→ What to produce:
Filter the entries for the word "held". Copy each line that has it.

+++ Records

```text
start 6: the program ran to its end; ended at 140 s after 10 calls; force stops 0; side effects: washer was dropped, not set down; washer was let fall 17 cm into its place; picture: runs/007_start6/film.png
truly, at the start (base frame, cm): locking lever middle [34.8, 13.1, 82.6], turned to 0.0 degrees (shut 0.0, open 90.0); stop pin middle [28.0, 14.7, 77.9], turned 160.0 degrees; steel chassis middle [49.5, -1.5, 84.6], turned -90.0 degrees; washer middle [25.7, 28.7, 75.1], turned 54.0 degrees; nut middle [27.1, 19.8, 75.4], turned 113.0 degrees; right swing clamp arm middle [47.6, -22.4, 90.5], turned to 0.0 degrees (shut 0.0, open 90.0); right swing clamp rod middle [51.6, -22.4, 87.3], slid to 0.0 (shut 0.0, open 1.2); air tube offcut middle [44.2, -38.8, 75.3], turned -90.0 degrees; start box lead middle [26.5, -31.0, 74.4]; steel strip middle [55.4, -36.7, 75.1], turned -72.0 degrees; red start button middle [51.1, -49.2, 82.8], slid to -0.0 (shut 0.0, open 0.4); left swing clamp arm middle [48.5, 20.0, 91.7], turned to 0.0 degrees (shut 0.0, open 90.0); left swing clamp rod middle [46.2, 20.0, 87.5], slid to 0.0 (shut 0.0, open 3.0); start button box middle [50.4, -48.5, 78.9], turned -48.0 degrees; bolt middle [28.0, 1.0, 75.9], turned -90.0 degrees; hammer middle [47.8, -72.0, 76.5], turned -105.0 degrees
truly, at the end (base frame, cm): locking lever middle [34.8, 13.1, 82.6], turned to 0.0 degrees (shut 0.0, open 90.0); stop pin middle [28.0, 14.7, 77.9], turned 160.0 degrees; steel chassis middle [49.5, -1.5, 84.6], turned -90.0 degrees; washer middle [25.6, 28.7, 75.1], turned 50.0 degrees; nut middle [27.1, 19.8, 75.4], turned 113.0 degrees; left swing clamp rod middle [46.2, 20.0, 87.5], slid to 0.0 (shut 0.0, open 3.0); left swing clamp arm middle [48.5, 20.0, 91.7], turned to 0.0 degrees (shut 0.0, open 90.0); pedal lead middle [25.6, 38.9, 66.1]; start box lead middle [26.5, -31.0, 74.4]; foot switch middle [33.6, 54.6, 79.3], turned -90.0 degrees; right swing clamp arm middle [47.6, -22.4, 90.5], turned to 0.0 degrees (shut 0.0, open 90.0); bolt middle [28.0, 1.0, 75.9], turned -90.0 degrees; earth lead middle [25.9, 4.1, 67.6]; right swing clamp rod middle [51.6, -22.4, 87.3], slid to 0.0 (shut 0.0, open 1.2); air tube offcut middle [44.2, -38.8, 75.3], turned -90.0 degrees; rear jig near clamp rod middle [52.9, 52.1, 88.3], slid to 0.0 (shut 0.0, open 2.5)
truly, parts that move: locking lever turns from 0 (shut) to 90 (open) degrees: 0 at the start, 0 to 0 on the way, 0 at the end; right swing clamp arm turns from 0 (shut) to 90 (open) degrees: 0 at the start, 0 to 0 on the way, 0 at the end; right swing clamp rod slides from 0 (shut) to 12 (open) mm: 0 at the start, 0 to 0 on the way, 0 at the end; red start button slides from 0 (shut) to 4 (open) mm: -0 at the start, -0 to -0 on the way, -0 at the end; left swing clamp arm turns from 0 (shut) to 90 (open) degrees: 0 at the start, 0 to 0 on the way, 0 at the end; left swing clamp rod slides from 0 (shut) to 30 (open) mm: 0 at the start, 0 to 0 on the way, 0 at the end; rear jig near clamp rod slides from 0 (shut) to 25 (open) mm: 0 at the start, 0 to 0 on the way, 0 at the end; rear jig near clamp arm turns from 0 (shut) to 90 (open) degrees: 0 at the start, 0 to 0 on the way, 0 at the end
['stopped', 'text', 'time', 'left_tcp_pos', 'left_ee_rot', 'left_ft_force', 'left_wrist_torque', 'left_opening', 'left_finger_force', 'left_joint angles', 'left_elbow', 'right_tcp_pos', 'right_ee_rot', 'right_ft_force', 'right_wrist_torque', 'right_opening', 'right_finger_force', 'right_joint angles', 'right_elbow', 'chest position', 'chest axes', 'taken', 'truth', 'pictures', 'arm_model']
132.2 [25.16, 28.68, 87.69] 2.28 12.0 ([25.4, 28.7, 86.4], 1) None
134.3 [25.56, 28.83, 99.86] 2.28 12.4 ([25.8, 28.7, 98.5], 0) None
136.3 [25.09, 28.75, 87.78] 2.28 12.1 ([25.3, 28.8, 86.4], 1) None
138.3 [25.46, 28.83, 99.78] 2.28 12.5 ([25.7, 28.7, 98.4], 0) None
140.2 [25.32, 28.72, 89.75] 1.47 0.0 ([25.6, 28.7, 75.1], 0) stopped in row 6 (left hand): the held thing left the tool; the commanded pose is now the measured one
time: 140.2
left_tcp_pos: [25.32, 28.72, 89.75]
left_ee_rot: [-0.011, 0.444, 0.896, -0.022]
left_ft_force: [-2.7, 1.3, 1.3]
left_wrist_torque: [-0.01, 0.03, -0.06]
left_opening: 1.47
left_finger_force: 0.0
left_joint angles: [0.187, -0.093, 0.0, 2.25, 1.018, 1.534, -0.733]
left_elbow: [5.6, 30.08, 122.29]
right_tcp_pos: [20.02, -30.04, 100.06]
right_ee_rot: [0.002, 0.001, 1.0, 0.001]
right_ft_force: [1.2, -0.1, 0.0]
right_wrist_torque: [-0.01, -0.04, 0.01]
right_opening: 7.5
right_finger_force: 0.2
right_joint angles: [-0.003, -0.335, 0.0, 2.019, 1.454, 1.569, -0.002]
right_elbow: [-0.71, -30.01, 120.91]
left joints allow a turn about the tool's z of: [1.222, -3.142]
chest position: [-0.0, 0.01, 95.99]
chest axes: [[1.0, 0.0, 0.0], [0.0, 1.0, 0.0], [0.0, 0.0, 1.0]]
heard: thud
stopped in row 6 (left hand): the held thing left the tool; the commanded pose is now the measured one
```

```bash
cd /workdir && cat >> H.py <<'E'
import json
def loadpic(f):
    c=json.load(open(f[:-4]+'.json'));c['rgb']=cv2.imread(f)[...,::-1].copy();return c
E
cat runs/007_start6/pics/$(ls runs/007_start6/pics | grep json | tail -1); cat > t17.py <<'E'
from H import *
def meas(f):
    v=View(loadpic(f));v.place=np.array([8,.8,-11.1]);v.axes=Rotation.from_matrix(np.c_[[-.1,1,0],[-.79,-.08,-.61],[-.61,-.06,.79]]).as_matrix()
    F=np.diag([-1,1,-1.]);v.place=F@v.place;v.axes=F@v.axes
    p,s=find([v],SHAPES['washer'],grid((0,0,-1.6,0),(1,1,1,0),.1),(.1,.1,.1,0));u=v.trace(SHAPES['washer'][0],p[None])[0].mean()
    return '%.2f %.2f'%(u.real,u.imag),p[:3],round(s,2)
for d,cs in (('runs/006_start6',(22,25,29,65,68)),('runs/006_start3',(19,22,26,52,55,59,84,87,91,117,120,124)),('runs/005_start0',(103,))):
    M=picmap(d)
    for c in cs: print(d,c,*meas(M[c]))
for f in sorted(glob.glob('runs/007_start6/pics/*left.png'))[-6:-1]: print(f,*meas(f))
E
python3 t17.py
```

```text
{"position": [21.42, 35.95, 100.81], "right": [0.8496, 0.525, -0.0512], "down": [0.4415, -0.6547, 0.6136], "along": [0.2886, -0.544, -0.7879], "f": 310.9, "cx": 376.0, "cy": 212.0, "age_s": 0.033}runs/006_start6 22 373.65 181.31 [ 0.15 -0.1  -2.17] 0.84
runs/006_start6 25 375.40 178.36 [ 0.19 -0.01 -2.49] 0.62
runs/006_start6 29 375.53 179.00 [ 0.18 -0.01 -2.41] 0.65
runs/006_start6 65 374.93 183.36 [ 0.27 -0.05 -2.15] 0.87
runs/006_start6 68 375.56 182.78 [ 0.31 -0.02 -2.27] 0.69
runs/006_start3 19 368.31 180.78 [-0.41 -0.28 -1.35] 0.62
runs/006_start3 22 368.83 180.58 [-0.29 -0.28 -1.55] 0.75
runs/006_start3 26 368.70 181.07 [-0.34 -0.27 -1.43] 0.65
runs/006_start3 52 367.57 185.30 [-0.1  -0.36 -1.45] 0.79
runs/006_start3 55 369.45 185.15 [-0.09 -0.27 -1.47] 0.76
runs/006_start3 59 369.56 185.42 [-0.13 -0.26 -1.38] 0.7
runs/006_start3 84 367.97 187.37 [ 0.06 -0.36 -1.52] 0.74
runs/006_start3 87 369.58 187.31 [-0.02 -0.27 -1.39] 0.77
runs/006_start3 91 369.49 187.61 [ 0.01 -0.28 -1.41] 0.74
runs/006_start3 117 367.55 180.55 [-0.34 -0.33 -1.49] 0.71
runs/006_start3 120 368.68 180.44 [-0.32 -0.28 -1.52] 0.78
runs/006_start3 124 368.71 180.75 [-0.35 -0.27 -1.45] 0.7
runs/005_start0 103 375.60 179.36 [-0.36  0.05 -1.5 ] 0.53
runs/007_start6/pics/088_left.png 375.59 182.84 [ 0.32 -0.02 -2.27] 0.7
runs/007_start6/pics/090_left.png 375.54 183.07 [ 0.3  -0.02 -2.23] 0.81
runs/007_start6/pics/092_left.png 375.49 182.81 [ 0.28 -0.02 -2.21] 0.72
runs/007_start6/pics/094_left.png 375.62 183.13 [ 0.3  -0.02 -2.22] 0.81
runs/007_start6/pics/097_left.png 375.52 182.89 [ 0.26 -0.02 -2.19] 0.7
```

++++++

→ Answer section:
140.2 [25.32, 28.72, 89.75] 1.47 0.0 ([25.6, 28.7, 75.1], 0) stopped in row 6 (left hand): the held thing left the tool; the commanded pose is now the measured one
stopped in row 6 (left hand): the held thing left the tool; the commanded pose is now the measured one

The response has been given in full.